Réunion du 8 décembre 2011 à 15h00
Droit de vote et d'éligibilité des étrangers — Discussion d'une proposition de loi constitutionnelle dans le texte de la commission

Photo de Esther BenbassaEsther Benbassa, rapporteure :

Car – faut-il le rappeler ? – les concepts de nationalité et de citoyenneté apparaissent comme distincts, au début de la Révolution. Il n’était pas alors nécessaire d’être Français pour pouvoir participer à l’exercice de la citoyenneté que représentait le vote. Et l’article 4 de Constitution de l’an I disposait que pouvait être admis à l’exercice des droits de citoyen français « tout étranger » qui serait « jugé par le corps législatif avoir bien mérité de l’humanité ». De l’humanité, pas de la nation !

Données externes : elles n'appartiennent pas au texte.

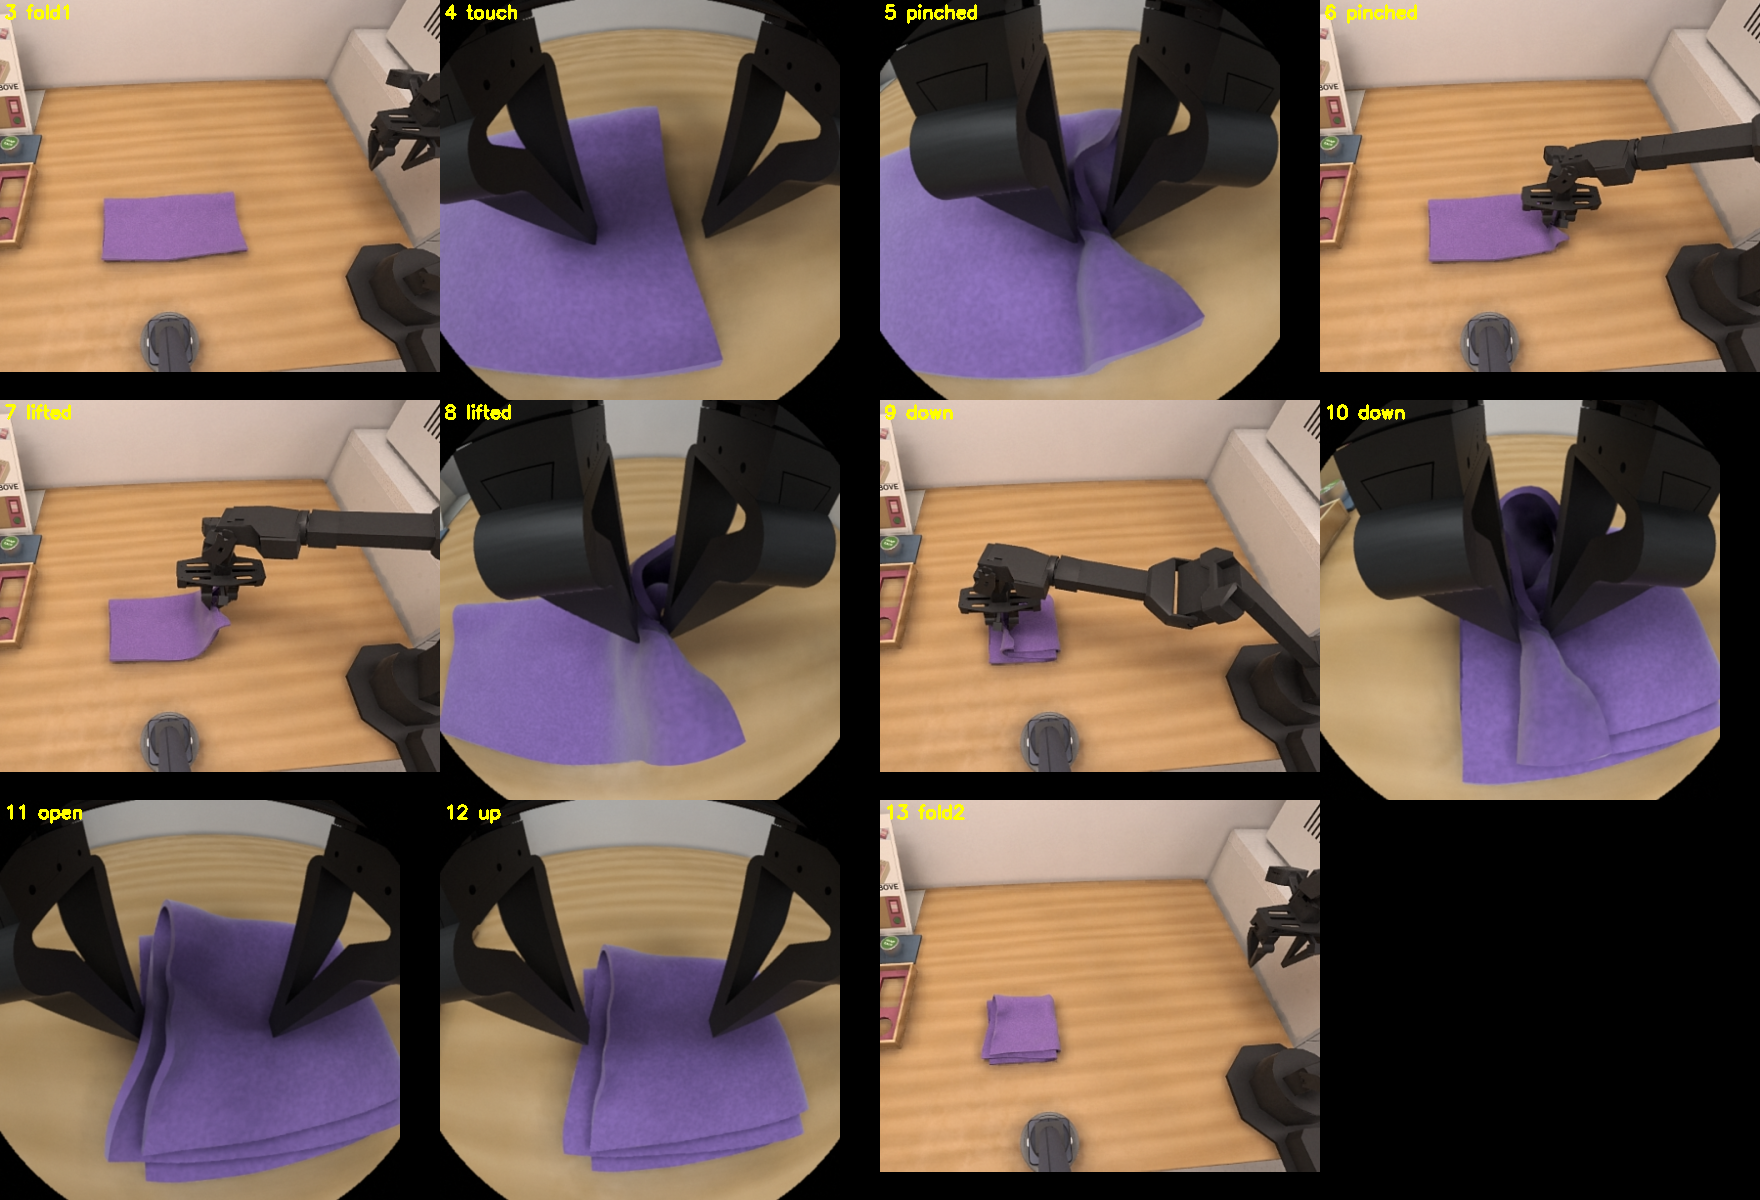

Peu à peu s’imposent le caractère exclusivement national de la citoyenneté et l’idée selon laquelle les droits associés à la citoyenneté sont fondés sur l’appartenance de l’individu qui en jouit à une communauté politique nationale incarnée par l’État-nation. Le XIXe siècle est celui de la montée des nationalismes, où la nationalité apparaît comme le critère, sinon le principal, du moins le premier, de la citoyenneté, ainsi que le reflète la Constitution du 4 novembre 1848, dont l’article 25 dispose que sont « électeurs, sans condition de cens, tous les Français âgés de vingt et un ans, et jouissant de leurs droits civils et politiques ».

C’est le traité de Maastricht, en 1992, qui permettra à la France de renouer avec son ancienne tradition d’ouverture. Non seulement ce traité autorise les citoyens ressortissants des États membres de l’Union européenne à voter aux élections locales et européennes dans leur pays de résidence, mais il distingue aussi la nationalité de la citoyenneté. Ce « statut fondamental » des ressortissants de l’Union européenne crée ce que l’on peut appeler une citoyenneté européenne, parallèlement à la souveraineté nationale.

La ratification du traité de Maastricht nécessitait une modification de la Constitution, rendue effective par la révision constitutionnelle du 25 juin 1992, qui a introduit un nouvel article 88-3 dans la Constitution.

Rappelons-le, la Constitution a été modifiée à plusieurs reprises pour que soient réalisées des réformes considérées comme fondamentales et décisives : droit de vote des femmes, abolition de la peine de mort, parité femmes-hommes, etc. C’est la volonté politique qui a permis de telles avancées.